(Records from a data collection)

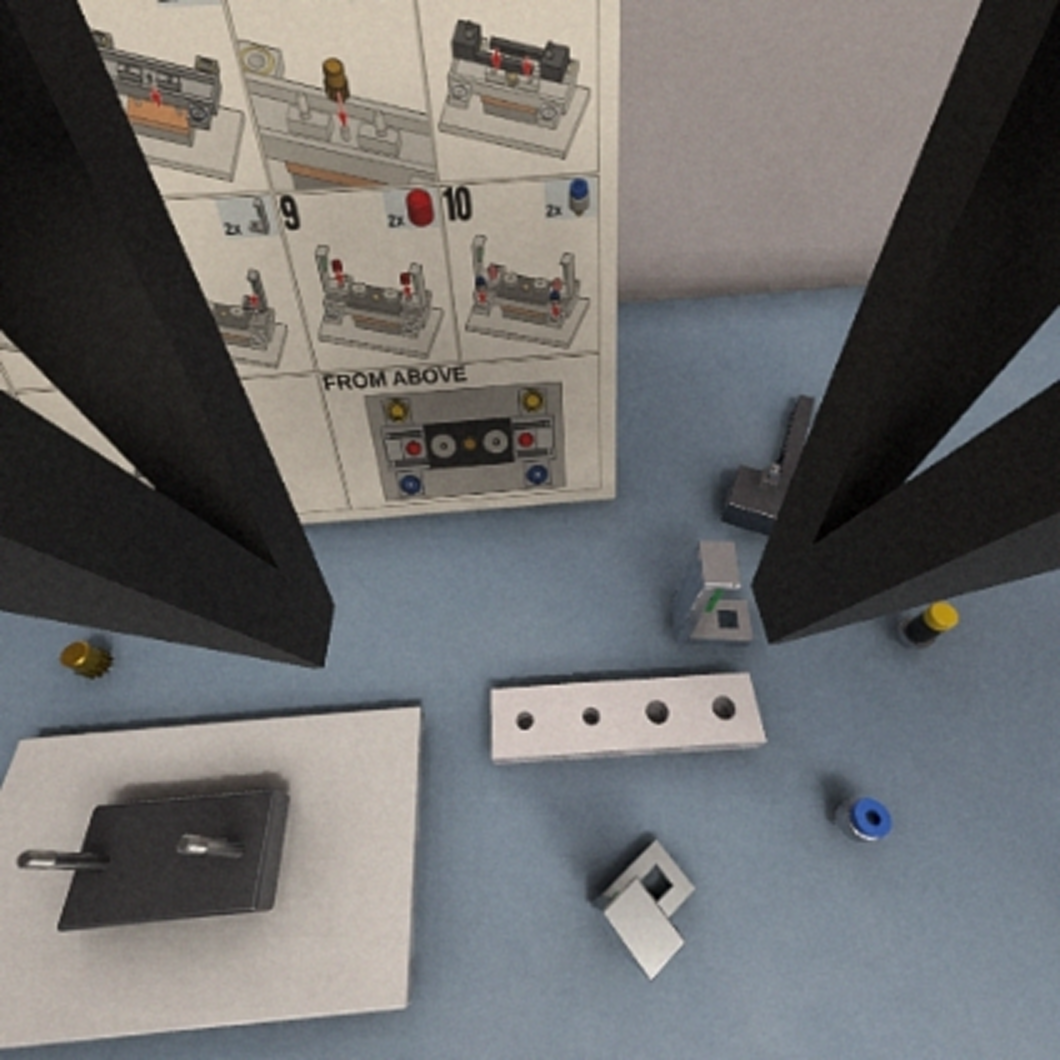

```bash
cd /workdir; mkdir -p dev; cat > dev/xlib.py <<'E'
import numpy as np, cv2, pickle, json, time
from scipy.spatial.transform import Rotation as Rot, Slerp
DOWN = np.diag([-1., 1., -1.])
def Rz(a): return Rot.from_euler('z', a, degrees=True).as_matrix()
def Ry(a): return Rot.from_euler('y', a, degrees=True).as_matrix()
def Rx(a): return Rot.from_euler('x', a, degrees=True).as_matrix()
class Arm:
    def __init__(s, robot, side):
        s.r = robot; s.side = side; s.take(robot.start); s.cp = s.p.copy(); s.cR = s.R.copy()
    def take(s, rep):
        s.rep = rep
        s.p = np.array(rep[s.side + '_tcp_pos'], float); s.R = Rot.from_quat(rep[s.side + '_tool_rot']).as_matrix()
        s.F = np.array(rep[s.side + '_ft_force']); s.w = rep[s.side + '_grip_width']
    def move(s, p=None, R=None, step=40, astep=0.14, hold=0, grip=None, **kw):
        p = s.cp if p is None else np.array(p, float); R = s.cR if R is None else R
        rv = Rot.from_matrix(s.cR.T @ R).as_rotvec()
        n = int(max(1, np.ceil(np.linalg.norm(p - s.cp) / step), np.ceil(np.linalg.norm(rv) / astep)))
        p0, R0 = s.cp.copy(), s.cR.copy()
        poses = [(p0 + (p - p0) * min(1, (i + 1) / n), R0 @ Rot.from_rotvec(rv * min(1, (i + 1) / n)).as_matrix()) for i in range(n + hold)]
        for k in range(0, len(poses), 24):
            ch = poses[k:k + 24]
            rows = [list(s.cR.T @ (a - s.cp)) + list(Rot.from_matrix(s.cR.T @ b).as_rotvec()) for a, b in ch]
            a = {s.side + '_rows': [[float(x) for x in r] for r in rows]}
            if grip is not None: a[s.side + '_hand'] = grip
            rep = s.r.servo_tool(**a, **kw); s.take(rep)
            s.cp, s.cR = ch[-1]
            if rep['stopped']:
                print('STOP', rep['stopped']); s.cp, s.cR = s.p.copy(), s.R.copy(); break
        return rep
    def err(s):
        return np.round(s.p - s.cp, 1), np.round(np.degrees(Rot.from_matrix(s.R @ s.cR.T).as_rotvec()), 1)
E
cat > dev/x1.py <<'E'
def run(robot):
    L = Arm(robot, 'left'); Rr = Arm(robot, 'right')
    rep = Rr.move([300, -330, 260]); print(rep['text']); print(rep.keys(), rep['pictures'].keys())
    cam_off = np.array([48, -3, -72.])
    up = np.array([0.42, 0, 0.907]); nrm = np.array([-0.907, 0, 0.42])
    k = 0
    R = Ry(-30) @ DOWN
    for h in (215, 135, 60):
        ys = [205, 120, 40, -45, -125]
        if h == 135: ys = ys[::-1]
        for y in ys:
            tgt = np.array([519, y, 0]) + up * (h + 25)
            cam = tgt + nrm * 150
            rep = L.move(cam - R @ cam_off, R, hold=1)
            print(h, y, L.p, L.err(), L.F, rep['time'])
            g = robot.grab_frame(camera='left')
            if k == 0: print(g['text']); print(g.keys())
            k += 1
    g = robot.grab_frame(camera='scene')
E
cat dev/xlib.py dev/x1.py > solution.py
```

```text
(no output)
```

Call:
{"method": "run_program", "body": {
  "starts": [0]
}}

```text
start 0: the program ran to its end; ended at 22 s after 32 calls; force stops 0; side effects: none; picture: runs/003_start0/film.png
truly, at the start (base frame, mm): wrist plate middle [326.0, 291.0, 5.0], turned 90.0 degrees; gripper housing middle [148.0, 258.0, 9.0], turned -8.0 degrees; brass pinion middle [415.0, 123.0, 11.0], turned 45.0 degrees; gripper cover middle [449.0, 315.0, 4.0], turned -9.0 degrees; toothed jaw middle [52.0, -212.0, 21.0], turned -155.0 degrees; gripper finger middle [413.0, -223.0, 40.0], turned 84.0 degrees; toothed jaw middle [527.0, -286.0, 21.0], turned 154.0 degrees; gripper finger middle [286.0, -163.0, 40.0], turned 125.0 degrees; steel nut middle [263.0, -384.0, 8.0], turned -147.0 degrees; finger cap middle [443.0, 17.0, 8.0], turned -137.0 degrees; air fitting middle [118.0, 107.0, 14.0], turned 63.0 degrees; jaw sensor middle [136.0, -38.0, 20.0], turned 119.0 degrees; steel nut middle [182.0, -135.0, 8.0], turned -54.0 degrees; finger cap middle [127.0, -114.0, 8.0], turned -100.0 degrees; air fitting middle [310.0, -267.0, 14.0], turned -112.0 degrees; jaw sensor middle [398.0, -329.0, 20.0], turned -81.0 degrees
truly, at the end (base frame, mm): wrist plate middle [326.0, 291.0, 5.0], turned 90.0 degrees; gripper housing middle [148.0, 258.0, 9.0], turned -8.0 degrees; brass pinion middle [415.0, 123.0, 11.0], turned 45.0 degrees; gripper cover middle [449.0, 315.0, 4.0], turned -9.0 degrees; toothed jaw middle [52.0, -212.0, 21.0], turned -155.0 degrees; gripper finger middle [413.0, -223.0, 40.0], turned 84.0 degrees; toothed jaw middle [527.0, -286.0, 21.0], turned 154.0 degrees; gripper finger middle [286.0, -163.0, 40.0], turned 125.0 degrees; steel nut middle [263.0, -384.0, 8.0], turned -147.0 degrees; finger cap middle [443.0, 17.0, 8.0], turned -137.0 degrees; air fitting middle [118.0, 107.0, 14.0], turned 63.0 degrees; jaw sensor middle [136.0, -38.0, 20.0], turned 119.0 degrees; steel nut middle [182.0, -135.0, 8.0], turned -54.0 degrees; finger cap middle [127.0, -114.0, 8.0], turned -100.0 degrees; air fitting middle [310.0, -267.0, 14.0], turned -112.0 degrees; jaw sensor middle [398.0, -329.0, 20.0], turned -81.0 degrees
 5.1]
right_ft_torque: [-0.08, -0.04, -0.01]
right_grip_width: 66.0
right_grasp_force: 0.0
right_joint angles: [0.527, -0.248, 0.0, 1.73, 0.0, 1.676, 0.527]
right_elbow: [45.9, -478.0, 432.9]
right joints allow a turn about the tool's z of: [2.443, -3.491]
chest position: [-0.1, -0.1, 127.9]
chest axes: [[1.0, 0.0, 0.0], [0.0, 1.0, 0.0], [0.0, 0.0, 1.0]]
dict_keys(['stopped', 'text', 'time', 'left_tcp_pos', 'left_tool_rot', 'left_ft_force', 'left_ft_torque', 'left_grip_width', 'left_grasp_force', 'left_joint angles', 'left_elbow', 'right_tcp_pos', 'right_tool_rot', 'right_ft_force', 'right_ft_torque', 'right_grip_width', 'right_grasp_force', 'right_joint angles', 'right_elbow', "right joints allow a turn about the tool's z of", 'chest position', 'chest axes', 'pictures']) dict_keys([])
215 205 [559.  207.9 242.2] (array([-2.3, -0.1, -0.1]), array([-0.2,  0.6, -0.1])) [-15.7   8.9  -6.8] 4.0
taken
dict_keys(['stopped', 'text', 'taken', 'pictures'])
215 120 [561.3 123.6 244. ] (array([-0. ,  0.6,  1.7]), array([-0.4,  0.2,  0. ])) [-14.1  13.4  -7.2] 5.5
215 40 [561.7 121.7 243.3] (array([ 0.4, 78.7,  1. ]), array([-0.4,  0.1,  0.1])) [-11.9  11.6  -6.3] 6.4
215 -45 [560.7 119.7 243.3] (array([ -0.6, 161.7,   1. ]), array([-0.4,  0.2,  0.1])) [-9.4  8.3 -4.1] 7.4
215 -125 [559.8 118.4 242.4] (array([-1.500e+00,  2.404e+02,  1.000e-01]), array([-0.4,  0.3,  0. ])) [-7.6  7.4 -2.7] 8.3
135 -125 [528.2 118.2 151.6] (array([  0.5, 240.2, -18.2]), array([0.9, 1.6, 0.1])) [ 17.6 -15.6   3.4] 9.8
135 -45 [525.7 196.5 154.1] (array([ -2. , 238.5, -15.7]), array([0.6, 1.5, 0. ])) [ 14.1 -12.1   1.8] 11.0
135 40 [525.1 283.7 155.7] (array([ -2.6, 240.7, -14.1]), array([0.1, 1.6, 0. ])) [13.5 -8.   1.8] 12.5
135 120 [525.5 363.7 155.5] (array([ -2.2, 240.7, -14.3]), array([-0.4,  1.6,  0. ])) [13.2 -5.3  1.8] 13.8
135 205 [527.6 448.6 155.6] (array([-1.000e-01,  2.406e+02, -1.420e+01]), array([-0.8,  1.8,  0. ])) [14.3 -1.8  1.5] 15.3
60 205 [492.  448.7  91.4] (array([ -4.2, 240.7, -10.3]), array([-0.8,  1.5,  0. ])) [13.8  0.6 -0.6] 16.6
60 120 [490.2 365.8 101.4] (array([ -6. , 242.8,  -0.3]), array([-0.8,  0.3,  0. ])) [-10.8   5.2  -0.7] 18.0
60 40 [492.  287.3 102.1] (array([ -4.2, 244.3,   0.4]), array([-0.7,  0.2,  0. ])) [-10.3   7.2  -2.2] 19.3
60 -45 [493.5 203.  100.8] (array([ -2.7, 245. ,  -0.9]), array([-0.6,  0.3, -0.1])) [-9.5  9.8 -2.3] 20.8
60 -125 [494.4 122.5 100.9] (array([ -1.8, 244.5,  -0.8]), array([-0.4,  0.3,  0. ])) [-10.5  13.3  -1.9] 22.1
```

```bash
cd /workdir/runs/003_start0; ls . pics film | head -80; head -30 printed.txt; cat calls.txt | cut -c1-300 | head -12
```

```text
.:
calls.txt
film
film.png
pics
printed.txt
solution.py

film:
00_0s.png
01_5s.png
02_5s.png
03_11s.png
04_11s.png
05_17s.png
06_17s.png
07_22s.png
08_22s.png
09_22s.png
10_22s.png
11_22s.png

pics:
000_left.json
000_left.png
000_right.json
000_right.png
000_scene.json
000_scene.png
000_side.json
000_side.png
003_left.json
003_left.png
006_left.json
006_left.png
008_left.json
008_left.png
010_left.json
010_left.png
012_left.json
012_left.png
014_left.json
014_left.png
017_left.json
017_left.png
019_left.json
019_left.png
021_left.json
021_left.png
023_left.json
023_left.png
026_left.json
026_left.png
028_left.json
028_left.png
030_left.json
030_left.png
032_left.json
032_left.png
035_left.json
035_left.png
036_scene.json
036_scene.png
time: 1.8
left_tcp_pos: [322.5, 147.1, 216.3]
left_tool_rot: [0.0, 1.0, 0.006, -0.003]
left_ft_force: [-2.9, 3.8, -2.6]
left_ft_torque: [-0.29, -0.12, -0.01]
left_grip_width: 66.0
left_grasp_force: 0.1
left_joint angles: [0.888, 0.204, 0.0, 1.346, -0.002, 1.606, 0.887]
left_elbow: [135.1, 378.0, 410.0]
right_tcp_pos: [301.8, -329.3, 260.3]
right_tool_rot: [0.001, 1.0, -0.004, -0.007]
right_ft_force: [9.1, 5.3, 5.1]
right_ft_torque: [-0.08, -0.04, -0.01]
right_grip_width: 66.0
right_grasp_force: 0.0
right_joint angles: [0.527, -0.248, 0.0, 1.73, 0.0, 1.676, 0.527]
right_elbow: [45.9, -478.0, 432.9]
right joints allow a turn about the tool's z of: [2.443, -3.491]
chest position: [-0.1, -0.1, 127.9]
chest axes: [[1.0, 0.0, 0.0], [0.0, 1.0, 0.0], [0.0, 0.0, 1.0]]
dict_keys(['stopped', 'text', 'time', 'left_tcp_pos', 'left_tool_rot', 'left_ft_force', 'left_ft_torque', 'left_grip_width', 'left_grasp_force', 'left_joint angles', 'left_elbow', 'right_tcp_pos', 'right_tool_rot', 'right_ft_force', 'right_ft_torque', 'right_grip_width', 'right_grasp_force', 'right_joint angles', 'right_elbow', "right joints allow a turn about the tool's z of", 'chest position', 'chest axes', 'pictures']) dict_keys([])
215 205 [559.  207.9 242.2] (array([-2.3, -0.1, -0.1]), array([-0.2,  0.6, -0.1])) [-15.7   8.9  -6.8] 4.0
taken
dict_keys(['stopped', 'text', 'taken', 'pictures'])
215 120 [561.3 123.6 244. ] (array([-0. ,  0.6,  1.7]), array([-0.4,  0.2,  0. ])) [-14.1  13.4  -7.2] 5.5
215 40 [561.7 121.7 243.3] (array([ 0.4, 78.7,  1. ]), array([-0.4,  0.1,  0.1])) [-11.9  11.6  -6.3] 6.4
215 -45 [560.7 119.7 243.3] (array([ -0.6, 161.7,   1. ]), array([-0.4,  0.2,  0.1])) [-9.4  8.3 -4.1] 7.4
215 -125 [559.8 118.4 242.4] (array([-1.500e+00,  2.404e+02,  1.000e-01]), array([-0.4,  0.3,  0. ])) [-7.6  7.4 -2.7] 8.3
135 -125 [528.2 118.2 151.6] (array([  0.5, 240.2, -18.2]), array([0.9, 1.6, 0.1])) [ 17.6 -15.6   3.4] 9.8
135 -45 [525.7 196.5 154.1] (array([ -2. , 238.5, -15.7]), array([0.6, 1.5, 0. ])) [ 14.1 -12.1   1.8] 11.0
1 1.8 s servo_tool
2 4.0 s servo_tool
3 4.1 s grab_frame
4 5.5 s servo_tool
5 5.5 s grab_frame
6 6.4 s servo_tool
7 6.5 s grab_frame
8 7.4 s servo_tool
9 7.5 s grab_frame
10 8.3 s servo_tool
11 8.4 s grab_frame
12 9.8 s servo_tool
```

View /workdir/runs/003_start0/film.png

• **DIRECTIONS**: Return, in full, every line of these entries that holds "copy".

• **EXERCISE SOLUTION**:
        s.r = robot; s.side = side; s.take(robot.start); s.cp = s.p.copy(); s.cR = s.R.copy()
        p0, R0 = s.cp.copy(), s.cR.copy()
                print('STOP', rep['stopped']); s.cp, s.cR = s.p.copy(), s.R.copy(); break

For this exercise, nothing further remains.